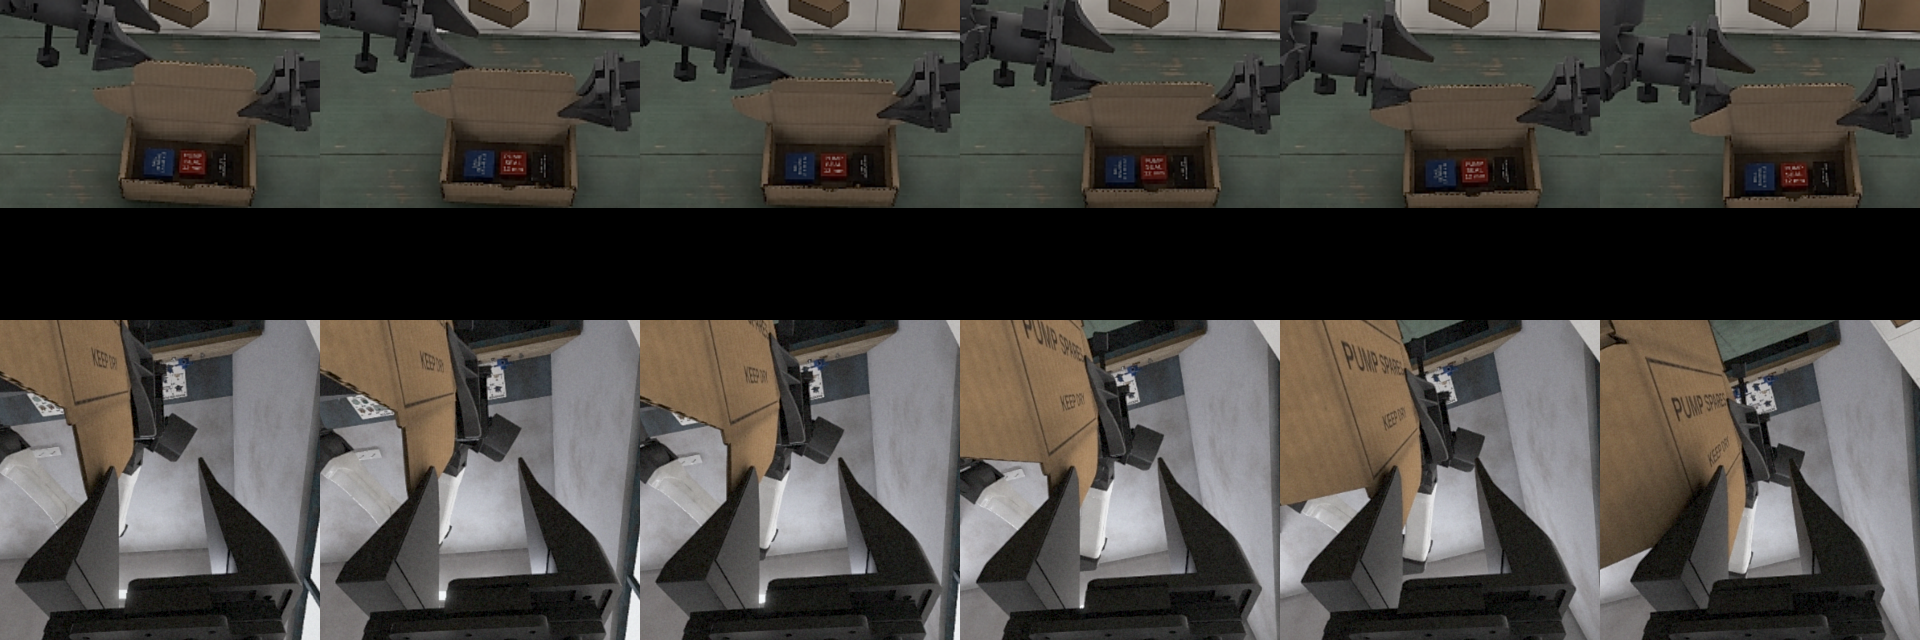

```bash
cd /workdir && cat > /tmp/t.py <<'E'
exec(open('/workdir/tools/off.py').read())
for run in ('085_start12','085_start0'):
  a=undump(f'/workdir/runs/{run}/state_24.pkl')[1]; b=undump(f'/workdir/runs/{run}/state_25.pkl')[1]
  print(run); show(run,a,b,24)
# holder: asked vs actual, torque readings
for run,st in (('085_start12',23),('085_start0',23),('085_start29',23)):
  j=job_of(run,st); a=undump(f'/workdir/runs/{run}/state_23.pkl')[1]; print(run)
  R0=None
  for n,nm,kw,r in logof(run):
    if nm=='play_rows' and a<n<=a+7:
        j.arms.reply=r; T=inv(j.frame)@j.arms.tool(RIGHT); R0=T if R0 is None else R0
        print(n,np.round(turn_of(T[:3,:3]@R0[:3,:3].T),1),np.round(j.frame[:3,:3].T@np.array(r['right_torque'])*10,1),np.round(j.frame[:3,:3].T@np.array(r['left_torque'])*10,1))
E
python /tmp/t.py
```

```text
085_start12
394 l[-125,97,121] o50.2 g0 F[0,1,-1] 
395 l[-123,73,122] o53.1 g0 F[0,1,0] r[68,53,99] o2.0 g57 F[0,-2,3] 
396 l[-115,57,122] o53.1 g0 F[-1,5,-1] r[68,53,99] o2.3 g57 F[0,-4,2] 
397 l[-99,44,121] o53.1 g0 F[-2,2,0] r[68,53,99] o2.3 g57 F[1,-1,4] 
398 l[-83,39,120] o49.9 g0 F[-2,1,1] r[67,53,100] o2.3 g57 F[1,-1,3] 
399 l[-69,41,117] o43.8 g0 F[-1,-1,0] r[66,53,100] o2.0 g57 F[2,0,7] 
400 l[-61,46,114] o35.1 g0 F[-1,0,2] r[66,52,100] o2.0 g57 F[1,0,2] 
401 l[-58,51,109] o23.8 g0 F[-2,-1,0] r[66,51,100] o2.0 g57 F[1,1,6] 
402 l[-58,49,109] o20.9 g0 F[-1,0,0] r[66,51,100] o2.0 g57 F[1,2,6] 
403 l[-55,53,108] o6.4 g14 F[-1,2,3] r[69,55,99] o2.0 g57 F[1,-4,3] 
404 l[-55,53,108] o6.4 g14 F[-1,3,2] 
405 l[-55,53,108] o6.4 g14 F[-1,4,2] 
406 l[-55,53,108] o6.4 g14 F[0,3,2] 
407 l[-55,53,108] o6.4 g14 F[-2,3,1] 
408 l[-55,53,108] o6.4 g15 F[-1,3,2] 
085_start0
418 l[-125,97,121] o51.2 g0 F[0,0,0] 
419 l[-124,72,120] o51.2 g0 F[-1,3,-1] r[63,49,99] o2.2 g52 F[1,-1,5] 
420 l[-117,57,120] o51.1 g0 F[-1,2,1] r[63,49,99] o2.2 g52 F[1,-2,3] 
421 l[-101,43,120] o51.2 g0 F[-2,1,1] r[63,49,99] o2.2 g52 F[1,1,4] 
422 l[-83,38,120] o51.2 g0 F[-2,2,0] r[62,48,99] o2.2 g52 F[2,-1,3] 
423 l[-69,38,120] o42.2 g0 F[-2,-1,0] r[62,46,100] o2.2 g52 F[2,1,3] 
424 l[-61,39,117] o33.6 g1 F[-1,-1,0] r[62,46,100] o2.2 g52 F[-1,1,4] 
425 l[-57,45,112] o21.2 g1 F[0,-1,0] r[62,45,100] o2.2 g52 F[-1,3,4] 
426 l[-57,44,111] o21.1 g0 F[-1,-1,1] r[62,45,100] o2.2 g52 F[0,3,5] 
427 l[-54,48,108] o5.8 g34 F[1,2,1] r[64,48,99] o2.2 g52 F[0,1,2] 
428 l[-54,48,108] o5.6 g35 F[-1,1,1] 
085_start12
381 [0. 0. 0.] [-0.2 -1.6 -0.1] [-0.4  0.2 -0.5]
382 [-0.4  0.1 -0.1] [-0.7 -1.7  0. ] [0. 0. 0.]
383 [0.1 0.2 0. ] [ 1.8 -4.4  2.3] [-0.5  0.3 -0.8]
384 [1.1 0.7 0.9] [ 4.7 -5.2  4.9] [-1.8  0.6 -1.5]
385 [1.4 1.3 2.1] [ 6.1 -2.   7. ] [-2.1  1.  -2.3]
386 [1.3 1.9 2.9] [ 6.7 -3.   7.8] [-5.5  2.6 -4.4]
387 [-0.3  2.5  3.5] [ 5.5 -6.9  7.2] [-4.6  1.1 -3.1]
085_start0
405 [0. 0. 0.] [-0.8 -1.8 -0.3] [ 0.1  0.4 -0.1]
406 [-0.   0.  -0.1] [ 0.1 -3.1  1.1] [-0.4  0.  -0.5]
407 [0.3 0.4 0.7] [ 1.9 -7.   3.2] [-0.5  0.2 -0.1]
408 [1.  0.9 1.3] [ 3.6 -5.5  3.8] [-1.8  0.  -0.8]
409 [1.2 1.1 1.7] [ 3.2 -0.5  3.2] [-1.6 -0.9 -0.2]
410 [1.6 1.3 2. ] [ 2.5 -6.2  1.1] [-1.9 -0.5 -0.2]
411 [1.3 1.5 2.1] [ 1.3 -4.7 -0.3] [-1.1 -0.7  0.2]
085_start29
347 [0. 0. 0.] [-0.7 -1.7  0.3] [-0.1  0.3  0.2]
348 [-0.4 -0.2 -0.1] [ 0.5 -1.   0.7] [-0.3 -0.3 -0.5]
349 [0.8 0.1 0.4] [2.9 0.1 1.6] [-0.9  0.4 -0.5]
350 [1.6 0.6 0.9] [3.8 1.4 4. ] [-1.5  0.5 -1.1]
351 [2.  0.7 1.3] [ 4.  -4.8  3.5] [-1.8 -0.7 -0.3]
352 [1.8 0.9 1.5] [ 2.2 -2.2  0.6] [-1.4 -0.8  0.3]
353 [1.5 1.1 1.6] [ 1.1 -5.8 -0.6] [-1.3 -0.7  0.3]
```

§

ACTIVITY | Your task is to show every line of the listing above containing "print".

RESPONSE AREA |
  print(run); show(run,a,b,24)
  j=job_of(run,st); a=undump(f'/workdir/runs/{run}/state_23.pkl')[1]; print(run)
        print(n,np.round(turn_of(T[:3,:3]@R0[:3,:3].T),1),np.round(j.frame[:3,:3].T@np.array(r['right_torque'])*10,1),np.round(j.frame[:3,:3].T@np.array(r['left_torque'])*10,1))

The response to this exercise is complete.